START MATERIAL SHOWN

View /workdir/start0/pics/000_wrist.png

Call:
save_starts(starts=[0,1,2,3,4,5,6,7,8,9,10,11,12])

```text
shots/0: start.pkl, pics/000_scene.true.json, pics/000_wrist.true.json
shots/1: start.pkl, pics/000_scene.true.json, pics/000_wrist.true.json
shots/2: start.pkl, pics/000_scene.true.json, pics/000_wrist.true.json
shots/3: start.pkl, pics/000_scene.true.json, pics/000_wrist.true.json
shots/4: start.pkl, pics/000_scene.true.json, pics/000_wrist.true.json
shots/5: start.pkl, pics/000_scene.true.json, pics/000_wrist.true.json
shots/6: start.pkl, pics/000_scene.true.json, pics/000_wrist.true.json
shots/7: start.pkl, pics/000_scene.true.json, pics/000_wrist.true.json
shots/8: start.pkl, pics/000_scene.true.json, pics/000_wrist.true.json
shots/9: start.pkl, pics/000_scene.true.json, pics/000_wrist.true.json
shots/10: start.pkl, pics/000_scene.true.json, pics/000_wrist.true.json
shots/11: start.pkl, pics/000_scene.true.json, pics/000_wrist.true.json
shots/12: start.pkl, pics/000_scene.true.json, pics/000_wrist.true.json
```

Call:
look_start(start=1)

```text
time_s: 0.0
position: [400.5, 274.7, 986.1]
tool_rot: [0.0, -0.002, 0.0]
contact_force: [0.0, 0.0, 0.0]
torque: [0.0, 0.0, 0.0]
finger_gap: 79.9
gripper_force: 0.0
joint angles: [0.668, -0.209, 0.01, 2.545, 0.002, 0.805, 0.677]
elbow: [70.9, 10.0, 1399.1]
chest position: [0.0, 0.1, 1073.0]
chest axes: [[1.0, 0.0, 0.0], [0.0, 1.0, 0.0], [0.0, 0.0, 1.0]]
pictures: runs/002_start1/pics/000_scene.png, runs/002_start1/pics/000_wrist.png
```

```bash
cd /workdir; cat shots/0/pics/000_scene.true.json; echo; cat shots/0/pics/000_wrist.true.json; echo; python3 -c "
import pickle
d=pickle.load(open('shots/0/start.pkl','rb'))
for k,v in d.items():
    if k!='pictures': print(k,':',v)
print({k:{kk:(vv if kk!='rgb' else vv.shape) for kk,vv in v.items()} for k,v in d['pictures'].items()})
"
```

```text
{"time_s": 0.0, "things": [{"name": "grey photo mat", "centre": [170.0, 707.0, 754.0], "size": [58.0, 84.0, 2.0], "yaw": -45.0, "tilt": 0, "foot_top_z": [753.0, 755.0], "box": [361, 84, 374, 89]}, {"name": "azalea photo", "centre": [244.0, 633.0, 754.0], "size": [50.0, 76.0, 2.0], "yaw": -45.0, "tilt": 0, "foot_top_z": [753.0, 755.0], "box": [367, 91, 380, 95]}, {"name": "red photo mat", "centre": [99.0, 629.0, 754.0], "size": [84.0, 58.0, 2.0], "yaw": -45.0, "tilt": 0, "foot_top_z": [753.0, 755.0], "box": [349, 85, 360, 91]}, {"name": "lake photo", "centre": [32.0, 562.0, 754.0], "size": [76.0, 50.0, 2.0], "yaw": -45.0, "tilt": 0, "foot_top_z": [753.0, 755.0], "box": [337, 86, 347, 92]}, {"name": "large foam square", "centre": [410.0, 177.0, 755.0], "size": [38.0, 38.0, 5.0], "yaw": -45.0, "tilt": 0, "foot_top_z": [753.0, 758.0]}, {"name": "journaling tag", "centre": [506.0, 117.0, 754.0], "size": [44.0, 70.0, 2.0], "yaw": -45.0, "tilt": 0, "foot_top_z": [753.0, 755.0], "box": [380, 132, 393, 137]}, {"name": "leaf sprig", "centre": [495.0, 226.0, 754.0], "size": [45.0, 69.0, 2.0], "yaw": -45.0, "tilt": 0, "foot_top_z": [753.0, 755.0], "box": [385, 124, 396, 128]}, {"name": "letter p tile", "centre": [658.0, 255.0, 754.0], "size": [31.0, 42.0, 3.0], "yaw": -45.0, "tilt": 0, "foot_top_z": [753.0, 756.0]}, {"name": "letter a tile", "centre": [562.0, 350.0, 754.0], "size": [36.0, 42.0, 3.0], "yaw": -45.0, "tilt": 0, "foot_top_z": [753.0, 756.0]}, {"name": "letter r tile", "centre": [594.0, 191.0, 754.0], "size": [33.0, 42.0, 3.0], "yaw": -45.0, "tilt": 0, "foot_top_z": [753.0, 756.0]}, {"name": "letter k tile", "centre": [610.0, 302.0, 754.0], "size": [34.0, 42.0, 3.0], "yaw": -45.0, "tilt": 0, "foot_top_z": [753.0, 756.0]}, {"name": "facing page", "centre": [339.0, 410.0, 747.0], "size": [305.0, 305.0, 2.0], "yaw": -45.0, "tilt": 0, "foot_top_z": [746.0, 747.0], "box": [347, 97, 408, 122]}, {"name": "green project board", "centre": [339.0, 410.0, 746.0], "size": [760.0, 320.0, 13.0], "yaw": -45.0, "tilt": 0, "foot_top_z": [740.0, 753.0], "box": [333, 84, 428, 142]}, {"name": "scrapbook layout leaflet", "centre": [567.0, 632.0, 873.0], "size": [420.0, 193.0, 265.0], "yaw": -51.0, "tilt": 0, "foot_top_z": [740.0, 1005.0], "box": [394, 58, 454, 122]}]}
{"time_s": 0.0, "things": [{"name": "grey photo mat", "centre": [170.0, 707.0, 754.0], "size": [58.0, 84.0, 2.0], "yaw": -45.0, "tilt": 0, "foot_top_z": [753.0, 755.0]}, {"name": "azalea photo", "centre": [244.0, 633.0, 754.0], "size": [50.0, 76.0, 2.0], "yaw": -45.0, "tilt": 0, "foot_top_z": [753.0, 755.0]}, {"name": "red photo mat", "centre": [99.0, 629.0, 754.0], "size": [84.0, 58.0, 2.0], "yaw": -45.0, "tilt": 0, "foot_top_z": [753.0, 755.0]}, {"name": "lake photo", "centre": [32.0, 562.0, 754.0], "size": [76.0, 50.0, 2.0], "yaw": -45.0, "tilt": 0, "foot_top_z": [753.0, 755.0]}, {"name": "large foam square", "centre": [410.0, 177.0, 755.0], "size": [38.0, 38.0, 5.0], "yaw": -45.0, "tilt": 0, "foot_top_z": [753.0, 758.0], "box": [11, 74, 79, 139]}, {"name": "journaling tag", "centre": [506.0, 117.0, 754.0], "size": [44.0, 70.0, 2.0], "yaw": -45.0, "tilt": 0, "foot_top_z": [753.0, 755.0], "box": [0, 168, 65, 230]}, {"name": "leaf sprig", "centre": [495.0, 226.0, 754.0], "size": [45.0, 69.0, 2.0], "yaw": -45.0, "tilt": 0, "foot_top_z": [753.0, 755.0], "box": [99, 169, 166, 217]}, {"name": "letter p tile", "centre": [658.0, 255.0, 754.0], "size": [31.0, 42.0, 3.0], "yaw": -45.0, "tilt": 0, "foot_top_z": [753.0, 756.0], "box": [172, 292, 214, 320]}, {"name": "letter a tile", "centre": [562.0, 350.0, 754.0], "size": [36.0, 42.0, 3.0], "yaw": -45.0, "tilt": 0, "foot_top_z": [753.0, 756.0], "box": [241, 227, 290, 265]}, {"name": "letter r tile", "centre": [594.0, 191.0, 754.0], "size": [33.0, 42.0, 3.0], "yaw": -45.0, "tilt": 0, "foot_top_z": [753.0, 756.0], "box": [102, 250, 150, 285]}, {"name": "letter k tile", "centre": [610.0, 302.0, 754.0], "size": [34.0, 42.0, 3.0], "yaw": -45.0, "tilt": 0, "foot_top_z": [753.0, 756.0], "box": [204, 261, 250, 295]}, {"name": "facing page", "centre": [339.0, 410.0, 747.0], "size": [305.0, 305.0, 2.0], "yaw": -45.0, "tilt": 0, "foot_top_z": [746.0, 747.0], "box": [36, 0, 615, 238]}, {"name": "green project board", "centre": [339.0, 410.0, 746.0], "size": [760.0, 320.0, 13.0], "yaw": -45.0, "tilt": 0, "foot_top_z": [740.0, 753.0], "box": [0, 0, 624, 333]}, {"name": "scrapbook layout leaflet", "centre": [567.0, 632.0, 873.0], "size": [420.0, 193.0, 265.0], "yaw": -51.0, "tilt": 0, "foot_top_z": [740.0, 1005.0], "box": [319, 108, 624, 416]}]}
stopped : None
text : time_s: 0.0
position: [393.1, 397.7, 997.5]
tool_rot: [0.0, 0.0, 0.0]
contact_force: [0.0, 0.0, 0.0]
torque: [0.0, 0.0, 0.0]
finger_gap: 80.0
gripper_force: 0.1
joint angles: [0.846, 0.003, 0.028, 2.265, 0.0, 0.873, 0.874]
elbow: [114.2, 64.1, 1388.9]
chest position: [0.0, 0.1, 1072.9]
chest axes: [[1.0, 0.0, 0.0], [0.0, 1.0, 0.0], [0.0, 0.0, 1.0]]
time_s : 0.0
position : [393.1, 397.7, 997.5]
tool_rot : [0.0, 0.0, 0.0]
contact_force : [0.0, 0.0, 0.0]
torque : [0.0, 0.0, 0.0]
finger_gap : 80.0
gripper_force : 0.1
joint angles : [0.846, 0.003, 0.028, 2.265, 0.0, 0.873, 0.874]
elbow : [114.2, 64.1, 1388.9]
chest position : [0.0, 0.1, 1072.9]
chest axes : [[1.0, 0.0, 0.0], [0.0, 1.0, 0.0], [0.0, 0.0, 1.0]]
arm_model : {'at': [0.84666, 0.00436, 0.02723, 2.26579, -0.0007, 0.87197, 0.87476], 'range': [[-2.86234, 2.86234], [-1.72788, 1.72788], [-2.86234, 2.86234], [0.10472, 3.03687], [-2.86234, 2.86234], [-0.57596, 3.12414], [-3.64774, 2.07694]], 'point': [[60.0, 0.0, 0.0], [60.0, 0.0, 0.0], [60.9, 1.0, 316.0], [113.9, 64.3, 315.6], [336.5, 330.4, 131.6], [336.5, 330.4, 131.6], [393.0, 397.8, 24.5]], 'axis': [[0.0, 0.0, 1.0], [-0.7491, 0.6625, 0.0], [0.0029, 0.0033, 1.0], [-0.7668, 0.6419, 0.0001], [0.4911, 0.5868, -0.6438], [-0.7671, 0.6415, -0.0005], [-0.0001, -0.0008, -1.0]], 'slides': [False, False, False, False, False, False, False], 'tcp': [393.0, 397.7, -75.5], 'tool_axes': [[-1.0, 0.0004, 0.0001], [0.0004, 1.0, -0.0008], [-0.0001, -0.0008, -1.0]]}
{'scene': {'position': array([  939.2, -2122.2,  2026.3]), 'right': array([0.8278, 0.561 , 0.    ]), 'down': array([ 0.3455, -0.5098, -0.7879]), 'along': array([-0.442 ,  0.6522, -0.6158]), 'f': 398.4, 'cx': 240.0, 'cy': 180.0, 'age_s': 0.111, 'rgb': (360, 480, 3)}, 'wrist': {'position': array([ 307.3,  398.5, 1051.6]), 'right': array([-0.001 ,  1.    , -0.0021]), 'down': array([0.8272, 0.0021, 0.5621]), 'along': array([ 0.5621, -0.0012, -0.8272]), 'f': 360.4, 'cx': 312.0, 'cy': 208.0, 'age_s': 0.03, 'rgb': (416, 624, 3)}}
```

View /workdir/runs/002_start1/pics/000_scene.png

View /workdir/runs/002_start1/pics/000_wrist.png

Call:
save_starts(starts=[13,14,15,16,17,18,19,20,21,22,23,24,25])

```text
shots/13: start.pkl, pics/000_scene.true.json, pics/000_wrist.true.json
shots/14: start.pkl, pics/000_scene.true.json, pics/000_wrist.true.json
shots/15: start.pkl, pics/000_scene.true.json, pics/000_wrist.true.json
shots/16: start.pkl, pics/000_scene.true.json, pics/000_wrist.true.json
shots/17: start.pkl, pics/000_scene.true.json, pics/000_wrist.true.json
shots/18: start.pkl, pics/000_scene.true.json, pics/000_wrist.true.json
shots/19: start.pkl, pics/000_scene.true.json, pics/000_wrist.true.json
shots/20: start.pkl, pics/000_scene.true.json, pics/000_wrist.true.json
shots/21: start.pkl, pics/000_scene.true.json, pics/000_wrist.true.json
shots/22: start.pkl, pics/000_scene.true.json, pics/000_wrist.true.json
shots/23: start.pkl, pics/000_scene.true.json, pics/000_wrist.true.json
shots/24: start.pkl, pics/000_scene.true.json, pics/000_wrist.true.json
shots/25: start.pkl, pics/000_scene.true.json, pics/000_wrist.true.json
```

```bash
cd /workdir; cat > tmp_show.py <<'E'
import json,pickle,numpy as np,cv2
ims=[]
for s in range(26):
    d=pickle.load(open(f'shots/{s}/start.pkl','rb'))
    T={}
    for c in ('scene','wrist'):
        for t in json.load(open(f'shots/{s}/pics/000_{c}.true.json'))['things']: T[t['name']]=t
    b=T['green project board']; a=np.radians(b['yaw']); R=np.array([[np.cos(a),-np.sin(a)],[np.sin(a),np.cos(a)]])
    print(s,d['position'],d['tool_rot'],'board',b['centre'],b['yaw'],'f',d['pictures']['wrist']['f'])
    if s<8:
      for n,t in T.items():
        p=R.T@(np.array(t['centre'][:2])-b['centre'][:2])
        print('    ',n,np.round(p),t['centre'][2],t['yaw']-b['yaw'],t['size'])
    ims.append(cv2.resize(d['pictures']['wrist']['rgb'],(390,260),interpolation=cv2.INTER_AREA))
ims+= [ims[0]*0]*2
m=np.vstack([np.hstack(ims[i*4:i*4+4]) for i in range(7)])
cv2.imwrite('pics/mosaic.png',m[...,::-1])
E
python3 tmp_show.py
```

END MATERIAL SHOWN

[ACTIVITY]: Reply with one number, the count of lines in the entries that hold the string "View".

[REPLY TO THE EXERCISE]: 3